November 3, 2008 at 10:44 pm
I don’t think you need to choose between paying off debt and building the emergency fund. Do both.
The habit of putting money away is too important to put off.
You can allocate just a small percentage of your cash to the EF while you work hard on the debt, and as the debt goes down, increase the EF savings. As jay says, relying on the credit card as the EF is not as secure as it might seem.
There is also something really heartening about having an account with a sum that keeps growing, however piddly it might be! It’s good for us, psychologically!

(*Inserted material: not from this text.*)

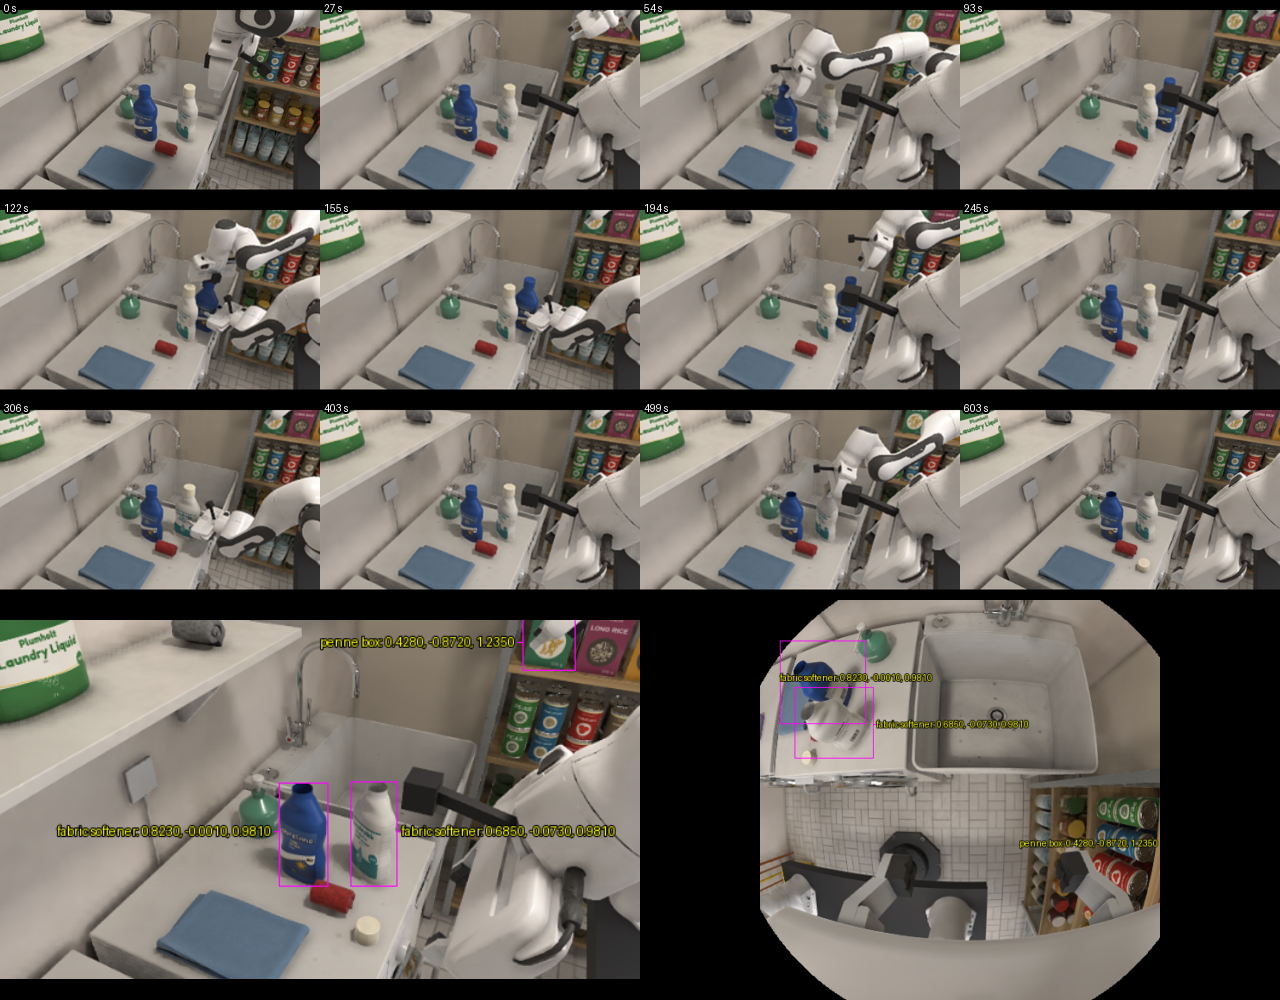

November 3, 2008 at 10:55 pm
I agree with Mountain Girl.
Also, because you have debt it makes it more important to have emergency fund. You need those funds to be there just in case you get laid off from work, or you need to stop working due to illness. Just because your income stop coming, you still need to make payments.
I have my saving accounts with Citizens Bank of Canada. I used to be saving with ING until after I became unhappy with its customer service. Anyway, like Gail says, find a bank that offers high interest saving accounts, and that you could be happy with. There’s no excuse not to have a saving account.
November 3, 2008 at 11:12 pm
While paying off my debt, I have managed to claw together a one-month emergency fund. Although it will probably take me about 3 years to get a six-month emergency fund, just having that small amount saved makes me feel much better than I would feel had I put everything into paying down my debt.
I hope others thinking of putting off saving for their emergency fund will consider how nice it will be on the day the debt is gone AND there is money in the bank.
January 19, 2009 at 11:23 pm
Hi
I have almost a years worth of pay in RRSP. Is it okay to think of this as my emergency savings? I just opened a TFSA to start an emergency fund, but i am also thinking that RRSP season is almost done, is it worth it to top up my RRSP’s till the end of February and then use my tax refund to start my emergency fund??